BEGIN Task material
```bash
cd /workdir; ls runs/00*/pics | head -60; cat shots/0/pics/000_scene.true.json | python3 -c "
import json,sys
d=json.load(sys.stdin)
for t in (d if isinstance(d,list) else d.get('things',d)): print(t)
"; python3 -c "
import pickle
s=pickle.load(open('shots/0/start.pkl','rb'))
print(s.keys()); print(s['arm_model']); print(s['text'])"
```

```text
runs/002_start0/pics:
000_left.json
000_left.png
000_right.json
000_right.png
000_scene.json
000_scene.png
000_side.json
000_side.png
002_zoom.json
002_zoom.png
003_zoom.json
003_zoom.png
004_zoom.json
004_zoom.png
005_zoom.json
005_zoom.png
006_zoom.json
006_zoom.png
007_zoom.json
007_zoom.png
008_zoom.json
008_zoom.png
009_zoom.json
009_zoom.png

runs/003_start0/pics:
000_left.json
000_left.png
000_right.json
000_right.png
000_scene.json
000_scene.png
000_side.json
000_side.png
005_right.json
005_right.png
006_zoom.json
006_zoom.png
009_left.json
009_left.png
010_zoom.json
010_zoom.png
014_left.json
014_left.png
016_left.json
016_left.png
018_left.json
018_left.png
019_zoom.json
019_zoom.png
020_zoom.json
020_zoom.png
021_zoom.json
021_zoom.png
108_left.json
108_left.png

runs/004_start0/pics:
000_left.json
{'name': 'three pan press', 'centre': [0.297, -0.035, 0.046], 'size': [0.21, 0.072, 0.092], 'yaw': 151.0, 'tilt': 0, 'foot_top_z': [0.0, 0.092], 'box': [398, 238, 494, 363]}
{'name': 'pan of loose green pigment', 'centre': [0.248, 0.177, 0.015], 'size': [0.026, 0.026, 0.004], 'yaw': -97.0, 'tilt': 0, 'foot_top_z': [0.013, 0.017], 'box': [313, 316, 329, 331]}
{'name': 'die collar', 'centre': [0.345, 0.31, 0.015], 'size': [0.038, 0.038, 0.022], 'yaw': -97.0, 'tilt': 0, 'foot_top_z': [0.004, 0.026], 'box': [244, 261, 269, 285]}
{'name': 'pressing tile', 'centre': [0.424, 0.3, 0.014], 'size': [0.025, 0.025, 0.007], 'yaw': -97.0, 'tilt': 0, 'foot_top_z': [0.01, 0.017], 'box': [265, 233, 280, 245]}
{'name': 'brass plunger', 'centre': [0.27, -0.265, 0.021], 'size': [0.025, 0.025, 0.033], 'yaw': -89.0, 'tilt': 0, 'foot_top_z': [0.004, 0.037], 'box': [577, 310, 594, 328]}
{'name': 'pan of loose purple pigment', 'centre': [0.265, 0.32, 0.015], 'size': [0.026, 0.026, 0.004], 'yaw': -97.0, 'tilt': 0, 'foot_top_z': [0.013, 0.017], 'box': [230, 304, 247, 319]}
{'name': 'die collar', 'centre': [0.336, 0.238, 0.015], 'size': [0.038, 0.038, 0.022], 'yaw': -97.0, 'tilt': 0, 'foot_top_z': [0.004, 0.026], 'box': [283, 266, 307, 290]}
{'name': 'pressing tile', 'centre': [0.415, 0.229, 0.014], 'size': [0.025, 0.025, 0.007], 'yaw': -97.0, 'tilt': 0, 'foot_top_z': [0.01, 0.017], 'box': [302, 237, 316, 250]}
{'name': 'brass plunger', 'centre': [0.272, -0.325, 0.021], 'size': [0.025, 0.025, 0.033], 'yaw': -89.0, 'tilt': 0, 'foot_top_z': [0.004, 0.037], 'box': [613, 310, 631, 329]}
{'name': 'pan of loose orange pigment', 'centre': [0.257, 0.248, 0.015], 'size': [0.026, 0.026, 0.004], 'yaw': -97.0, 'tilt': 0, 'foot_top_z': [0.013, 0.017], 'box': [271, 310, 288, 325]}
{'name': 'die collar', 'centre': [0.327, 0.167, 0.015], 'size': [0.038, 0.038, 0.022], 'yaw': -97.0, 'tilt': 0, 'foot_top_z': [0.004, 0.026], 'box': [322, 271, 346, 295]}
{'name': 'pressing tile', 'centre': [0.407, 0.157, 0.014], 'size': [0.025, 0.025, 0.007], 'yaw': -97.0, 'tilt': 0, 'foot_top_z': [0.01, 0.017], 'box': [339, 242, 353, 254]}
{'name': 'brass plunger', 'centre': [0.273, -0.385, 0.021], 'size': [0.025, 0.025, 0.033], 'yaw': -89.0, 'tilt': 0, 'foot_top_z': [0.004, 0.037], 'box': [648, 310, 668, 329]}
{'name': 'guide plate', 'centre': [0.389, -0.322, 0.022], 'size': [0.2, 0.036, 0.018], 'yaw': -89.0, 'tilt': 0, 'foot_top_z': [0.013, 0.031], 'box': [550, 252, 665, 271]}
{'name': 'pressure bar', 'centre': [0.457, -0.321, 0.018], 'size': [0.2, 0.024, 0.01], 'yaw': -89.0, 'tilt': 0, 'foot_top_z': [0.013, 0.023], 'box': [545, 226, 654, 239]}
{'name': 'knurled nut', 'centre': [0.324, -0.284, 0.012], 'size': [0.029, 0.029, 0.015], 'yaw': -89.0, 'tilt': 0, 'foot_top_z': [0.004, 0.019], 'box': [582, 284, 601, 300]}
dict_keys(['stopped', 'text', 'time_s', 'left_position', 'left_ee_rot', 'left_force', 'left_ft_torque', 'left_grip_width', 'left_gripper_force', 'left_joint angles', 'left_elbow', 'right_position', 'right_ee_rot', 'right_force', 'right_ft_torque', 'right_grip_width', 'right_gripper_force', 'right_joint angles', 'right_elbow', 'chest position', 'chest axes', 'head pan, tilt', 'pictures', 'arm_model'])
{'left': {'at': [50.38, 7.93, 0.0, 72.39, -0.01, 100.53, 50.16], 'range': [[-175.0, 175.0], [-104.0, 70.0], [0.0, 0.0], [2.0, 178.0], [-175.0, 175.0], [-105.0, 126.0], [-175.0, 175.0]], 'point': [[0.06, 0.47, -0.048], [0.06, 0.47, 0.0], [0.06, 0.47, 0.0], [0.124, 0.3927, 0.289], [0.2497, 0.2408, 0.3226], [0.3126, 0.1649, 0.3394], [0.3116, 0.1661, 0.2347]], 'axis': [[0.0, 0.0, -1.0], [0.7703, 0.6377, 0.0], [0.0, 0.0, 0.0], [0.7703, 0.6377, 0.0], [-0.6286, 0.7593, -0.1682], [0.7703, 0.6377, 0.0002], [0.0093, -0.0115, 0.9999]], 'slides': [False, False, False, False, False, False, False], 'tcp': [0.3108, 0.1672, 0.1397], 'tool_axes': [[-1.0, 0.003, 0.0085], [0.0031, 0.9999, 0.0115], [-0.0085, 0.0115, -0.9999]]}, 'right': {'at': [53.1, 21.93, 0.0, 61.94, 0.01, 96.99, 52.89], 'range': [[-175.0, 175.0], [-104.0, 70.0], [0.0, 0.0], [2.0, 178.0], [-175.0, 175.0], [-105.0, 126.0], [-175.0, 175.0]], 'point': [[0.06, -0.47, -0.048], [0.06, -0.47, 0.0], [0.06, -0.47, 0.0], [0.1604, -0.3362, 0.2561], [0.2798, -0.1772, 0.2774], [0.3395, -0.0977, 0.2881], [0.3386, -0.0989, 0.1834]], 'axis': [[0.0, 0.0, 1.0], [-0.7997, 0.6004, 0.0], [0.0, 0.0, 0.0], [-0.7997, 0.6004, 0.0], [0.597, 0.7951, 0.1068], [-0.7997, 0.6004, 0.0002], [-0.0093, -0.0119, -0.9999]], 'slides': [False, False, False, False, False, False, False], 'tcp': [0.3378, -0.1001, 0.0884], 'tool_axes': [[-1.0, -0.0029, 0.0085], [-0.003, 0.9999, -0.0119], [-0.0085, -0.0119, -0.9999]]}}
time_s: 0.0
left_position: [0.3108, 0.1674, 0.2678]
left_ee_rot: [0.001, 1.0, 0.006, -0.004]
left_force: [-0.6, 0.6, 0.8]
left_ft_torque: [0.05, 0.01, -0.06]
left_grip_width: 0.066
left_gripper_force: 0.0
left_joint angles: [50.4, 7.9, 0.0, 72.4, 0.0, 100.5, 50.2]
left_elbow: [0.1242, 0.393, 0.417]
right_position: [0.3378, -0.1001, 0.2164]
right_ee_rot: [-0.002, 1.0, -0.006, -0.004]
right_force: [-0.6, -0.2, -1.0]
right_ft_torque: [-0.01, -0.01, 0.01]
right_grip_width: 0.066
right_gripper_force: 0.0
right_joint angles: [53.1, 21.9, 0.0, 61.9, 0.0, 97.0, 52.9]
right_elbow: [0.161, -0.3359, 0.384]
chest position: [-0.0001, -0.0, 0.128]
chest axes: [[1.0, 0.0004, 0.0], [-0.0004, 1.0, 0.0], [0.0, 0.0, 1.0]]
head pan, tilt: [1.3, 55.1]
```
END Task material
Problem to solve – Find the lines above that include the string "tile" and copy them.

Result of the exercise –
{'name': 'pressing tile', 'centre': [0.424, 0.3, 0.014], 'size': [0.025, 0.025, 0.007], 'yaw': -97.0, 'tilt': 0, 'foot_top_z': [0.01, 0.017], 'box': [265, 233, 280, 245]}
{'name': 'pressing tile', 'centre': [0.415, 0.229, 0.014], 'size': [0.025, 0.025, 0.007], 'yaw': -97.0, 'tilt': 0, 'foot_top_z': [0.01, 0.017], 'box': [302, 237, 316, 250]}
{'name': 'pressing tile', 'centre': [0.407, 0.157, 0.014], 'size': [0.025, 0.025, 0.007], 'yaw': -97.0, 'tilt': 0, 'foot_top_z': [0.01, 0.017], 'box': [339, 242, 353, 254]}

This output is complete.